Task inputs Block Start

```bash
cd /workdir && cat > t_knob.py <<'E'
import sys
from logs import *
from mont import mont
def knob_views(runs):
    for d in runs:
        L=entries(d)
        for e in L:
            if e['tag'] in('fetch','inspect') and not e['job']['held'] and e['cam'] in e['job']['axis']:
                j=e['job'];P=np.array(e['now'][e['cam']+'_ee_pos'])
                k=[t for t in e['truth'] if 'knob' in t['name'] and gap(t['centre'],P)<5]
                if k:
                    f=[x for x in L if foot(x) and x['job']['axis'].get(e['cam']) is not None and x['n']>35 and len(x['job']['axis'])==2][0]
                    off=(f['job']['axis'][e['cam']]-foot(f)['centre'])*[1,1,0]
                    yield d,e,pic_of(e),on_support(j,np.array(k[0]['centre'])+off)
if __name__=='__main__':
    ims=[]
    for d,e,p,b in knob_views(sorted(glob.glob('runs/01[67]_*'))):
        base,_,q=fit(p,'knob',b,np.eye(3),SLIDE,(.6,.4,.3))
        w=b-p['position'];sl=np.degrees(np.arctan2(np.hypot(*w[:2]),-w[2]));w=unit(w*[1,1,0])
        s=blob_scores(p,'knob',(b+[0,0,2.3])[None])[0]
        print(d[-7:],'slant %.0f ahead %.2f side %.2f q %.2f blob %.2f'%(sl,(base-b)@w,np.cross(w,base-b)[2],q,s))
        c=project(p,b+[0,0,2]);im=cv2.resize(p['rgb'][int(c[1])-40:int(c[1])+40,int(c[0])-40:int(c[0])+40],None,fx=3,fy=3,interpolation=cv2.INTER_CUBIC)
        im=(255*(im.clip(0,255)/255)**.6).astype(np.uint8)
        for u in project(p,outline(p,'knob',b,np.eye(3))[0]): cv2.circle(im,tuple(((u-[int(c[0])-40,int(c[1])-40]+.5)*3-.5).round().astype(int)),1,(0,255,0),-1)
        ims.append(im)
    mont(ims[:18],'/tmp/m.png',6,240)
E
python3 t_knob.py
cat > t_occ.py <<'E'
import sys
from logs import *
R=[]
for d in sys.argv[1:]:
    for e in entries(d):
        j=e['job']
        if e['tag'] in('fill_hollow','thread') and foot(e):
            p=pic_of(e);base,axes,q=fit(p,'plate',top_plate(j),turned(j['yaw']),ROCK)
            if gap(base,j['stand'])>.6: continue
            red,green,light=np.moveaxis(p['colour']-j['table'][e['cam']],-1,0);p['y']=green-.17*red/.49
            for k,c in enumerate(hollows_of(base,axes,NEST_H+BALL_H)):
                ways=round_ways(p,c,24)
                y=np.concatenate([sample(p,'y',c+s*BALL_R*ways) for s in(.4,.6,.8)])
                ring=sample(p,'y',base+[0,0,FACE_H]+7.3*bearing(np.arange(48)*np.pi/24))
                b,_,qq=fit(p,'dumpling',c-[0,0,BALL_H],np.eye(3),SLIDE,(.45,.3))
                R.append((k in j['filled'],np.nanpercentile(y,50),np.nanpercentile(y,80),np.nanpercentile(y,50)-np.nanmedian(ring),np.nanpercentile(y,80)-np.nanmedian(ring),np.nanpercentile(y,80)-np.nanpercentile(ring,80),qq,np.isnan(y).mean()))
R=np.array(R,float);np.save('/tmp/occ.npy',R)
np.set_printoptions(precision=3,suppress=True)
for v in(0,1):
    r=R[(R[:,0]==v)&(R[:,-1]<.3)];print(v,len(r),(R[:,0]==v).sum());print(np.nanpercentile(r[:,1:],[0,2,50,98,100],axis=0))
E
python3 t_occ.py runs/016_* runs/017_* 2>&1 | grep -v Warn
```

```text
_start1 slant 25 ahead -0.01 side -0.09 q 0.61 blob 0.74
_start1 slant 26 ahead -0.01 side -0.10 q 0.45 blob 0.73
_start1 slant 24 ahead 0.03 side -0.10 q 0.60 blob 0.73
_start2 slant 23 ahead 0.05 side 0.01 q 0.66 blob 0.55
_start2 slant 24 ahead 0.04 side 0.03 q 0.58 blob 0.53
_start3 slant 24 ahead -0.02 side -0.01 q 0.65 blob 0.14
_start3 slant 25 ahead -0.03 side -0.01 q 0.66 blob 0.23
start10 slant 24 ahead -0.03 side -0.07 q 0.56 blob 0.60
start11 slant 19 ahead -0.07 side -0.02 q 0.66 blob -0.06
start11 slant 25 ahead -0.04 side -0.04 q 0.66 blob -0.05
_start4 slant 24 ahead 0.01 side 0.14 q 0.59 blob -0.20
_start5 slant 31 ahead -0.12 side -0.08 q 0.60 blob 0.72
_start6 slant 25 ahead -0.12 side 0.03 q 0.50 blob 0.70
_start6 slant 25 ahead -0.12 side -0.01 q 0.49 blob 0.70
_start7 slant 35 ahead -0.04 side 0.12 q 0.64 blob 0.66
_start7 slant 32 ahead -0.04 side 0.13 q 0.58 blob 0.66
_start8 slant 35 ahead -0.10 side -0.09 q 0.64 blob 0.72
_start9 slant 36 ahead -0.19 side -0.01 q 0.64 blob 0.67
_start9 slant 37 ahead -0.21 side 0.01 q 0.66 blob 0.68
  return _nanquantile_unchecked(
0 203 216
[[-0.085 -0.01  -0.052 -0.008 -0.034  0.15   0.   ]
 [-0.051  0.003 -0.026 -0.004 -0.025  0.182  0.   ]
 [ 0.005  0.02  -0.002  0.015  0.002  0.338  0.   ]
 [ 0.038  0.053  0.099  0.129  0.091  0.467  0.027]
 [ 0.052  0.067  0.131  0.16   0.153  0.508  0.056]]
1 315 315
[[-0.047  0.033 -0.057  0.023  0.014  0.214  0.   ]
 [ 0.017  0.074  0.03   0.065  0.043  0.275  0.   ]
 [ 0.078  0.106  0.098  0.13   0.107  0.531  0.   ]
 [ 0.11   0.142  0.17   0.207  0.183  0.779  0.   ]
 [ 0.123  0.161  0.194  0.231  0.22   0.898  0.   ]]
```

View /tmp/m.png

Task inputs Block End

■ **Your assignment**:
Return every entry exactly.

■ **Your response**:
```bash
cd /workdir && cat > t_knob.py <<'E'
import sys
from logs import *
from mont import mont
def knob_views(runs):
    for d in runs:
        L=entries(d)
        for e in L:
            if e['tag'] in('fetch','inspect') and not e['job']['held'] and e['cam'] in e['job']['axis']:
                j=e['job'];P=np.array(e['now'][e['cam']+'_ee_pos'])
                k=[t for t in e['truth'] if 'knob' in t['name'] and gap(t['centre'],P)<5]
                if k:
                    f=[x for x in L if foot(x) and x['job']['axis'].get(e['cam']) is not None and x['n']>35 and len(x['job']['axis'])==2][0]
                    off=(f['job']['axis'][e['cam']]-foot(f)['centre'])*[1,1,0]
                    yield d,e,pic_of(e),on_support(j,np.array(k[0]['centre'])+off)
if __name__=='__main__':
    ims=[]
    for d,e,p,b in knob_views(sorted(glob.glob('runs/01[67]_*'))):
        base,_,q=fit(p,'knob',b,np.eye(3),SLIDE,(.6,.4,.3))
        w=b-p['position'];sl=np.degrees(np.arctan2(np.hypot(*w[:2]),-w[2]));w=unit(w*[1,1,0])
        s=blob_scores(p,'knob',(b+[0,0,2.3])[None])[0]
        print(d[-7:],'slant %.0f ahead %.2f side %.2f q %.2f blob %.2f'%(sl,(base-b)@w,np.cross(w,base-b)[2],q,s))
        c=project(p,b+[0,0,2]);im=cv2.resize(p['rgb'][int(c[1])-40:int(c[1])+40,int(c[0])-40:int(c[0])+40],None,fx=3,fy=3,interpolation=cv2.INTER_CUBIC)
        im=(255*(im.clip(0,255)/255)**.6).astype(np.uint8)
        for u in project(p,outline(p,'knob',b,np.eye(3))[0]): cv2.circle(im,tuple(((u-[int(c[0])-40,int(c[1])-40]+.5)*3-.5).round().astype(int)),1,(0,255,0),-1)
        ims.append(im)
    mont(ims[:18],'/tmp/m.png',6,240)
E
python3 t_knob.py
cat > t_occ.py <<'E'
import sys
from logs import *
R=[]
for d in sys.argv[1:]:
    for e in entries(d):
        j=e['job']
        if e['tag'] in('fill_hollow','thread') and foot(e):
            p=pic_of(e);base,axes,q=fit(p,'plate',top_plate(j),turned(j['yaw']),ROCK)
            if gap(base,j['stand'])>.6: continue
            red,green,light=np.moveaxis(p['colour']-j['table'][e['cam']],-1,0);p['y']=green-.17*red/.49
            for k,c in enumerate(hollows_of(base,axes,NEST_H+BALL_H)):
                ways=round_ways(p,c,24)
                y=np.concatenate([sample(p,'y',c+s*BALL_R*ways) for s in(.4,.6,.8)])
                ring=sample(p,'y',base+[0,0,FACE_H]+7.3*bearing(np.arange(48)*np.pi/24))
                b,_,qq=fit(p,'dumpling',c-[0,0,BALL_H],np.eye(3),SLIDE,(.45,.3))
                R.append((k in j['filled'],np.nanpercentile(y,50),np.nanpercentile(y,80),np.nanpercentile(y,50)-np.nanmedian(ring),np.nanpercentile(y,80)-np.nanmedian(ring),np.nanpercentile(y,80)-np.nanpercentile(ring,80),qq,np.isnan(y).mean()))
R=np.array(R,float);np.save('/tmp/occ.npy',R)
np.set_printoptions(precision=3,suppress=True)
for v in(0,1):
    r=R[(R[:,0]==v)&(R[:,-1]<.3)];print(v,len(r),(R[:,0]==v).sum());print(np.nanpercentile(r[:,1:],[0,2,50,98,100],axis=0))
E
python3 t_occ.py runs/016_* runs/017_* 2>&1 | grep -v Warn
```

```text
_start1 slant 25 ahead -0.01 side -0.09 q 0.61 blob 0.74
_start1 slant 26 ahead -0.01 side -0.10 q 0.45 blob 0.73
_start1 slant 24 ahead 0.03 side -0.10 q 0.60 blob 0.73
_start2 slant 23 ahead 0.05 side 0.01 q 0.66 blob 0.55
_start2 slant 24 ahead 0.04 side 0.03 q 0.58 blob 0.53
_start3 slant 24 ahead -0.02 side -0.01 q 0.65 blob 0.14
_start3 slant 25 ahead -0.03 side -0.01 q 0.66 blob 0.23
start10 slant 24 ahead -0.03 side -0.07 q 0.56 blob 0.60
start11 slant 19 ahead -0.07 side -0.02 q 0.66 blob -0.06
start11 slant 25 ahead -0.04 side -0.04 q 0.66 blob -0.05
_start4 slant 24 ahead 0.01 side 0.14 q 0.59 blob -0.20
_start5 slant 31 ahead -0.12 side -0.08 q 0.60 blob 0.72
_start6 slant 25 ahead -0.12 side 0.03 q 0.50 blob 0.70
_start6 slant 25 ahead -0.12 side -0.01 q 0.49 blob 0.70
_start7 slant 35 ahead -0.04 side 0.12 q 0.64 blob 0.66
_start7 slant 32 ahead -0.04 side 0.13 q 0.58 blob 0.66
_start8 slant 35 ahead -0.10 side -0.09 q 0.64 blob 0.72
_start9 slant 36 ahead -0.19 side -0.01 q 0.64 blob 0.67
_start9 slant 37 ahead -0.21 side 0.01 q 0.66 blob 0.68
  return _nanquantile_unchecked(
0 203 216
[[-0.085 -0.01  -0.052 -0.008 -0.034  0.15   0.   ]
 [-0.051  0.003 -0.026 -0.004 -0.025  0.182  0.   ]
 [ 0.005  0.02  -0.002  0.015  0.002  0.338  0.   ]
 [ 0.038  0.053  0.099  0.129  0.091  0.467  0.027]
 [ 0.052  0.067  0.131  0.16   0.153  0.508  0.056]]
1 315 315
[[-0.047  0.033 -0.057  0.023  0.014  0.214  0.   ]
 [ 0.017  0.074  0.03   0.065  0.043  0.275  0.   ]
 [ 0.078  0.106  0.098  0.13   0.107  0.531  0.   ]
 [ 0.11   0.142  0.17   0.207  0.183  0.779  0.   ]
 [ 0.123  0.161  0.194  0.231  0.22   0.898  0.   ]]
```

View /tmp/m.png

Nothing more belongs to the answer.